So remember, as you count your blessings, that courage is a renewable resource. We not only can, but must, find the courage in our own time to uphold those good things given to us by those whose courage did not fail them. Including the rights enshrined in Magna Carta.

It happened today - June 14, 2015

UNIVAC June 14 is the anniversary of the 1951 “dedication” of the world’s first commercial electronic digital computer, UNIVAC, manufactured by Remington Rand and bought by the Census Bureau. It’s amazing to reflect on how far we’ve come since this eight-ton behemoth began cranking at roughly one kilohertz using 5,000 vacuum tubes. But I want to reflect instead on how little distance we’ve come since the U.S. went through its first nationwide civil defence drill three years later.

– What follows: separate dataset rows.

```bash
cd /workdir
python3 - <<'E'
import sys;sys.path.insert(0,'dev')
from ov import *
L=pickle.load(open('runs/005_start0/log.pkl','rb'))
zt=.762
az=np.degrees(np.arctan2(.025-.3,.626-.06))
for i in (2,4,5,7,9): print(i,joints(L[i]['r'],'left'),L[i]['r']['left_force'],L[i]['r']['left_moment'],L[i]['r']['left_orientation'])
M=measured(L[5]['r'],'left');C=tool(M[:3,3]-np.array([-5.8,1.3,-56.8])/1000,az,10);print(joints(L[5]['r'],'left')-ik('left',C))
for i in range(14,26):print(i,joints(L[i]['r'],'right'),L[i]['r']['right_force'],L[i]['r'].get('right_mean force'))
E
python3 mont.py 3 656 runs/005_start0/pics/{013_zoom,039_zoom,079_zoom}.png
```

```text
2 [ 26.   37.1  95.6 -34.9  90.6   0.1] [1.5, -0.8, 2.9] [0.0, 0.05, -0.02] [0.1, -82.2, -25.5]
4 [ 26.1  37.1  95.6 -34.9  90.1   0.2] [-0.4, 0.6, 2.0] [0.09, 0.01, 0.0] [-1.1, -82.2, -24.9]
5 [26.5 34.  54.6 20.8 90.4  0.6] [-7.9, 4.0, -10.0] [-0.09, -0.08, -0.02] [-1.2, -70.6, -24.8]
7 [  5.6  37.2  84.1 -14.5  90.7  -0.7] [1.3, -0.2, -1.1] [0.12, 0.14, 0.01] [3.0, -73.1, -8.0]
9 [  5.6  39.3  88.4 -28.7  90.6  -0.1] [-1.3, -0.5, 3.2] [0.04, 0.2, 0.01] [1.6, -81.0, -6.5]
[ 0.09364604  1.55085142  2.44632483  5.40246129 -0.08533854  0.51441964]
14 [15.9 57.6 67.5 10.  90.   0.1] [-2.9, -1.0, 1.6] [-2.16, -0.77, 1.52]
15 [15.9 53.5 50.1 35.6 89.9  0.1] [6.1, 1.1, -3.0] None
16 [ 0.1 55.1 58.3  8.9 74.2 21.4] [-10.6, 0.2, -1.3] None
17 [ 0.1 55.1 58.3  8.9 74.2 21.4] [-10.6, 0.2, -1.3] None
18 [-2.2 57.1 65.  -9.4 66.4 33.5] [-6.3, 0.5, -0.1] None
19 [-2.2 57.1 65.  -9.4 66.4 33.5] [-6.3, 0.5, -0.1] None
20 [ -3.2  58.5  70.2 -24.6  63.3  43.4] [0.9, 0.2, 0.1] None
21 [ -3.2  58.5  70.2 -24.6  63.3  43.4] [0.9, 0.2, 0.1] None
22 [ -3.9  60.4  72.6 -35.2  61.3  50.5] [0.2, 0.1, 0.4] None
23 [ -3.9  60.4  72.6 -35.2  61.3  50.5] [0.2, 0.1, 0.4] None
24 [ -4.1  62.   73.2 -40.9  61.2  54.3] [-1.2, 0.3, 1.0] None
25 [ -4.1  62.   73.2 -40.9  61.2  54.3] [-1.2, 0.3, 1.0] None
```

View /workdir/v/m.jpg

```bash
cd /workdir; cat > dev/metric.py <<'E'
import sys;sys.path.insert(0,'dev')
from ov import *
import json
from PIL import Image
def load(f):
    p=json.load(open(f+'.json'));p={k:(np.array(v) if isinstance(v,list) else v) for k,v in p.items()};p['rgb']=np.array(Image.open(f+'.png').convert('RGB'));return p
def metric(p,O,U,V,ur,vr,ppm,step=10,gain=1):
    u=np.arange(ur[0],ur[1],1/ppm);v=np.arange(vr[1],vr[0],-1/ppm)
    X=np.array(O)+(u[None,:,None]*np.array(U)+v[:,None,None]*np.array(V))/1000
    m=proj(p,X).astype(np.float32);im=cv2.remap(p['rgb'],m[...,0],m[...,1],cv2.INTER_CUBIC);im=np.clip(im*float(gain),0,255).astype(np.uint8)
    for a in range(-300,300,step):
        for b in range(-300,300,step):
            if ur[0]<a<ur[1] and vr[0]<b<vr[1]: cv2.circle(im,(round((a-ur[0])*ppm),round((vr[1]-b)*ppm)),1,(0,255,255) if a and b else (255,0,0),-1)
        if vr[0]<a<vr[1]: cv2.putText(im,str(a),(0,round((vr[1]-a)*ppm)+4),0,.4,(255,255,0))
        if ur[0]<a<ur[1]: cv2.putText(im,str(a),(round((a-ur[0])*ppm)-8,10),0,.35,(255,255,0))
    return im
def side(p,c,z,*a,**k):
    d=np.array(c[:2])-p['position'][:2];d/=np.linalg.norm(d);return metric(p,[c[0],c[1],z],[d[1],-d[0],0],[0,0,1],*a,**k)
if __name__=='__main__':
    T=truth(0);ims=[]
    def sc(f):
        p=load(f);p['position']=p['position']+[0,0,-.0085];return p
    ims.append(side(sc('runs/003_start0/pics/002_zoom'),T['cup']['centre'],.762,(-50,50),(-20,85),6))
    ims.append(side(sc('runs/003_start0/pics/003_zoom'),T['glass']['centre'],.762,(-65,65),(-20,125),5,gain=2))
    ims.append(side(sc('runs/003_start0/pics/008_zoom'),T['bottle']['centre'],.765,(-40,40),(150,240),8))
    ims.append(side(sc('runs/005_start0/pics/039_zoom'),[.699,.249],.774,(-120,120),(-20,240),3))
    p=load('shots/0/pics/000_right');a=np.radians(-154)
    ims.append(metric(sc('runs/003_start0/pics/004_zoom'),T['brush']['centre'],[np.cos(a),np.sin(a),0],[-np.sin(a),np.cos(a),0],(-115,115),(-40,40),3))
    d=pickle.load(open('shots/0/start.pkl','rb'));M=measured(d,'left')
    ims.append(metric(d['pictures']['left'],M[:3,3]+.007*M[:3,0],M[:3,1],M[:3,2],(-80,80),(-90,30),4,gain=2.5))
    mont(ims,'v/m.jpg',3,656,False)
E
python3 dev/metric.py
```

There’s an unbearably cheesy feel to anything associated with nuclear fears in the 1950s, and never more I think than with those brisk hide-under-your-school-desk videos like 1951’s “Duck and Cover” with Bert the Alert Turtle offering a grimly surreal upbeat look at mass death and the end of civilization.

The 1954 exercise involved 54 cities, including some in Canada, responding to an imagined aerial and submarine nuclear attack targeting most major urban areas. At 10:00 alarms were sounded and people headed for shelters including President Eisenhower.

The result was an estimated 12 million deaths, a number so large as to be both unimaginable and intolerable. Of course it was far smaller than the number that would have died by the 1960s, when the Soviets had missiles (the shock of Sputnik in 1957 was about half that the no-good Reds had gotten into space first and half that they’d done it with technology that could deliver a hydrogen bomb with minimal warning and no effective defence).

So it became fashionable to assert that nuclear war was too horrible to think about. The problem of course is that mighty few major problems are effectively solved by ignoring them in a state of resigned panic.

Nuclear war is especially bad because an unwillingness to face its consequences dramatically increases the likelihood of having to. One could of course simply decide to surrender unconditionally to the first credible nuclear threat. But that means it will definitely occur soon and your way of life will vanish. Or you can refuse to calculate what proportion of civilians will die under various scenarios and refuse to prepare for them, which will tempt an adversary to strike.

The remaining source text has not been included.